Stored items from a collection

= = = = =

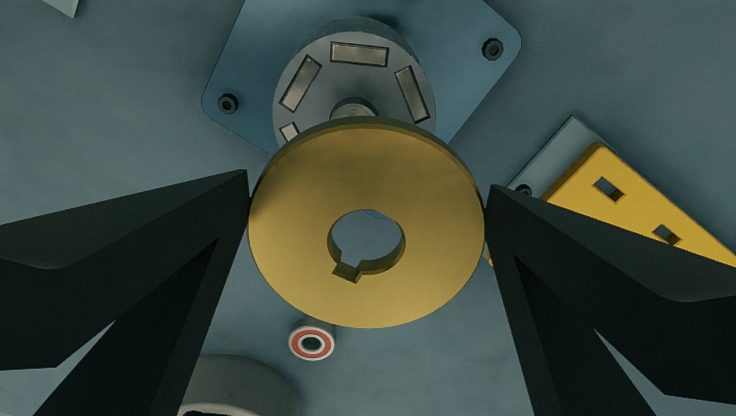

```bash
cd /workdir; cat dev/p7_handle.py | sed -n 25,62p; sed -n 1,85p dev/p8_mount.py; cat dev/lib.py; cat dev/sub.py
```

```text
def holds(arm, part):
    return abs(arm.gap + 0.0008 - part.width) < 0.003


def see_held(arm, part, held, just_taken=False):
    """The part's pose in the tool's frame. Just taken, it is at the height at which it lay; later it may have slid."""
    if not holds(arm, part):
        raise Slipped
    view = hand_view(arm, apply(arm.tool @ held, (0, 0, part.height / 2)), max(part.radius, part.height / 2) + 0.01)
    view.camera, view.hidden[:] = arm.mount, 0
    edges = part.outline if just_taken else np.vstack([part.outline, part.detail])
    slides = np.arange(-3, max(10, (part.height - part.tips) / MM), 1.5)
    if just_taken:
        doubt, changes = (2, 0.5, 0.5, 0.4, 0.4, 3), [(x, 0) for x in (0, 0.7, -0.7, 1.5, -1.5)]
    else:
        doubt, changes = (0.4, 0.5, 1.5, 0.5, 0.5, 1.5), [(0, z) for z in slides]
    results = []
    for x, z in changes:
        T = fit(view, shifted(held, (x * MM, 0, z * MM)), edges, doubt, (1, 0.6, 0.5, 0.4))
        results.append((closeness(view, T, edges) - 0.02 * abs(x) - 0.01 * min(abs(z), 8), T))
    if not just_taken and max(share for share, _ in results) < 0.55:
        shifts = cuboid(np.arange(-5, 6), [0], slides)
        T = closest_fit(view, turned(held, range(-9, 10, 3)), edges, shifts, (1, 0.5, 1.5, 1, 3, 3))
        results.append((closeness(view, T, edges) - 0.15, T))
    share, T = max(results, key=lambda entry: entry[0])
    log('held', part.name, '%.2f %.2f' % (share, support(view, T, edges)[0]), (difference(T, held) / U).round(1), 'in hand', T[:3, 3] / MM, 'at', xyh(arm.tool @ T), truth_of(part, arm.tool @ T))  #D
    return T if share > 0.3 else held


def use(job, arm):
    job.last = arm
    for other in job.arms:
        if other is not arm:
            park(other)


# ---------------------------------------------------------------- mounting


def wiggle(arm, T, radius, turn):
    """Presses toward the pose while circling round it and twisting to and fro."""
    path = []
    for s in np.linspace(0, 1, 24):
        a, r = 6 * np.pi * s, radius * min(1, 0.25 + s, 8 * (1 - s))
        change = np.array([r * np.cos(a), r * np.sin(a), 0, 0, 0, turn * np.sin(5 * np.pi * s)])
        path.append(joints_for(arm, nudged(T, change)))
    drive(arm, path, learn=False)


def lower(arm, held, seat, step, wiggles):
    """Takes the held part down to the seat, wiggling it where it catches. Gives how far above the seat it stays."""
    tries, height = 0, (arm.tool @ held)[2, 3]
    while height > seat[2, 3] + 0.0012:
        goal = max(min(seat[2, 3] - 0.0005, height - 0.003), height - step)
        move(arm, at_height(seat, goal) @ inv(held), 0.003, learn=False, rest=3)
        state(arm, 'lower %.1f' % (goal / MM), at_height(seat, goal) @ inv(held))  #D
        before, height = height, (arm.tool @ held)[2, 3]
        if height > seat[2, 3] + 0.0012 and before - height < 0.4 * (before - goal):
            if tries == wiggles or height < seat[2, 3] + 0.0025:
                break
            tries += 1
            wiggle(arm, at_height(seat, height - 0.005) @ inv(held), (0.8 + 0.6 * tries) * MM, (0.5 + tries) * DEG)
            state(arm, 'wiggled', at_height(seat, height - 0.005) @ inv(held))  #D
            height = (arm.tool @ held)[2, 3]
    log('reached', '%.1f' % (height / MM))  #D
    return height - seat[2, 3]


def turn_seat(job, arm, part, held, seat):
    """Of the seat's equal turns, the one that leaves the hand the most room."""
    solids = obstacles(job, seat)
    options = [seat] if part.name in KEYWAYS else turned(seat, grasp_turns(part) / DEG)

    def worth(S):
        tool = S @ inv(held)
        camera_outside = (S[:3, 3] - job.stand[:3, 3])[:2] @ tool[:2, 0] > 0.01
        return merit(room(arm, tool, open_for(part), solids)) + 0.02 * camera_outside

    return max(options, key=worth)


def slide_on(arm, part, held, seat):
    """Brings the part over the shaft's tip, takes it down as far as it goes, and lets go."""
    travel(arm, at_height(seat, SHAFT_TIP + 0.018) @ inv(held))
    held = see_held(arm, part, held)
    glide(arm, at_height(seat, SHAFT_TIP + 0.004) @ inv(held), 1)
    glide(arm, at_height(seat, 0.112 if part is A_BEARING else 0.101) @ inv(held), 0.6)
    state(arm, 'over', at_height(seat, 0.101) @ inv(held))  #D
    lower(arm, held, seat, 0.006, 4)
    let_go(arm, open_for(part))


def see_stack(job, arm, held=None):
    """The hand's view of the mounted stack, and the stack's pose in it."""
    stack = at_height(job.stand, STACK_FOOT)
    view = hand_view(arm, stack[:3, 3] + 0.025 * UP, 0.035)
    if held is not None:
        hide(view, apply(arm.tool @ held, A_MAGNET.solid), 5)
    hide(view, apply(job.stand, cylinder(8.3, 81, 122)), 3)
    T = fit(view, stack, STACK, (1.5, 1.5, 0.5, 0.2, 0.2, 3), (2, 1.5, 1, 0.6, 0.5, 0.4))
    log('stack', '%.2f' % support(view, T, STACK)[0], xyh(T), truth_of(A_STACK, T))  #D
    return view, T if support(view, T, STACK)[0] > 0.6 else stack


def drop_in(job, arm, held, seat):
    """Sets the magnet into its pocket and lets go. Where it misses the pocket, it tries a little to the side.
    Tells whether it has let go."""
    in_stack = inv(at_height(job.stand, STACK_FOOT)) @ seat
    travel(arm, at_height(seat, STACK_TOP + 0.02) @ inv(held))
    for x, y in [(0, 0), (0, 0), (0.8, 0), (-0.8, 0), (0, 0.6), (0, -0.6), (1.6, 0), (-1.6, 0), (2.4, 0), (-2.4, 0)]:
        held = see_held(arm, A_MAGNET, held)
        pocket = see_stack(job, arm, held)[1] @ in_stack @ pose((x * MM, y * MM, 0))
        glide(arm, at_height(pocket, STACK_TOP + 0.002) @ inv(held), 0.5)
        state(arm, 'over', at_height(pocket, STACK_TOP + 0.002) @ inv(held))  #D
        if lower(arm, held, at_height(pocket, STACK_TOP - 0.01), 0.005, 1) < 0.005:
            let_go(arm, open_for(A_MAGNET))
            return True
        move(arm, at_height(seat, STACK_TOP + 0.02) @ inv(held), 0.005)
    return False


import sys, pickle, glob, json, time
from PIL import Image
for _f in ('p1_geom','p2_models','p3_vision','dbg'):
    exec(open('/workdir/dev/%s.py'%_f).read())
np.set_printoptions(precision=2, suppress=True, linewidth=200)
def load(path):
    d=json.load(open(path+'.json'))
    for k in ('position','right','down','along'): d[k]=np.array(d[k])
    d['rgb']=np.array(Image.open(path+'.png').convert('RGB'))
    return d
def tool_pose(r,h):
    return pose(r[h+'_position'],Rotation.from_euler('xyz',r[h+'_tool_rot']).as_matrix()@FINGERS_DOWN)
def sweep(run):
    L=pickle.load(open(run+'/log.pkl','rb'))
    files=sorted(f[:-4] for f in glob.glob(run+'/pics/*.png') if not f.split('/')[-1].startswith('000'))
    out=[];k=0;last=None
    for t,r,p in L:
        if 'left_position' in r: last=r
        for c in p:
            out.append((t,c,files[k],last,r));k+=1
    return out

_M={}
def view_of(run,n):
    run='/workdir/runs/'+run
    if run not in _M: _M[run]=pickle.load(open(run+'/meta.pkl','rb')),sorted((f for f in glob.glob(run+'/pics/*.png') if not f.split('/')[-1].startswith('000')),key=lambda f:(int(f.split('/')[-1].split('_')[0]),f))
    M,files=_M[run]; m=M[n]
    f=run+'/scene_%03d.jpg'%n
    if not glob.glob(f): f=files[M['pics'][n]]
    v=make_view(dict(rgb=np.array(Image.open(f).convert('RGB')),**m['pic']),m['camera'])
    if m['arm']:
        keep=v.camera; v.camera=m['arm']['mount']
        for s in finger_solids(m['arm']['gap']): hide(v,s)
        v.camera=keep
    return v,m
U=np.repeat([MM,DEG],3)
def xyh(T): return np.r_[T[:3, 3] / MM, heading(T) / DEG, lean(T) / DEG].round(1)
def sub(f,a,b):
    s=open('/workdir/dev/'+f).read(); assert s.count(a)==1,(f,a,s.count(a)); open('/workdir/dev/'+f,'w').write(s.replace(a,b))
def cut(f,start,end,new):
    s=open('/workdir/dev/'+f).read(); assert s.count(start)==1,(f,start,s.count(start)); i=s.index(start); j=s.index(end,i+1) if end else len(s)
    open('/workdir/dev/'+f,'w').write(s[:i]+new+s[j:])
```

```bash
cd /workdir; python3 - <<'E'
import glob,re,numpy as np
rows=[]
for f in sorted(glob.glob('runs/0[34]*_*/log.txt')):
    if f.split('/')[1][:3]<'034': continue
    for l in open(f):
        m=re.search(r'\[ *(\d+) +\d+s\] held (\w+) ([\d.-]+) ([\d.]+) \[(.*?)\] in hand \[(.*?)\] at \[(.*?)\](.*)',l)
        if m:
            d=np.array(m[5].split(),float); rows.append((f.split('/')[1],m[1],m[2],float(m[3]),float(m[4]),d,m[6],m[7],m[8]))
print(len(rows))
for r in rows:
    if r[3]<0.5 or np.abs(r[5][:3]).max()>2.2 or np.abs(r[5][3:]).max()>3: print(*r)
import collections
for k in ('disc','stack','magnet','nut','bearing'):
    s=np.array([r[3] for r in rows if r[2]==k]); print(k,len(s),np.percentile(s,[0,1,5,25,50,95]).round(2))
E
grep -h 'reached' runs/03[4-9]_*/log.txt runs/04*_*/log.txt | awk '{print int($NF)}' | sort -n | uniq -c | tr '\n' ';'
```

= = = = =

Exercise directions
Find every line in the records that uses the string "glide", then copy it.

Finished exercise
    glide(arm, at_height(seat, SHAFT_TIP + 0.004) @ inv(held), 1)
    glide(arm, at_height(seat, 0.112 if part is A_BEARING else 0.101) @ inv(held), 0.6)
        glide(arm, at_height(pocket, STACK_TOP + 0.002) @ inv(held), 0.5)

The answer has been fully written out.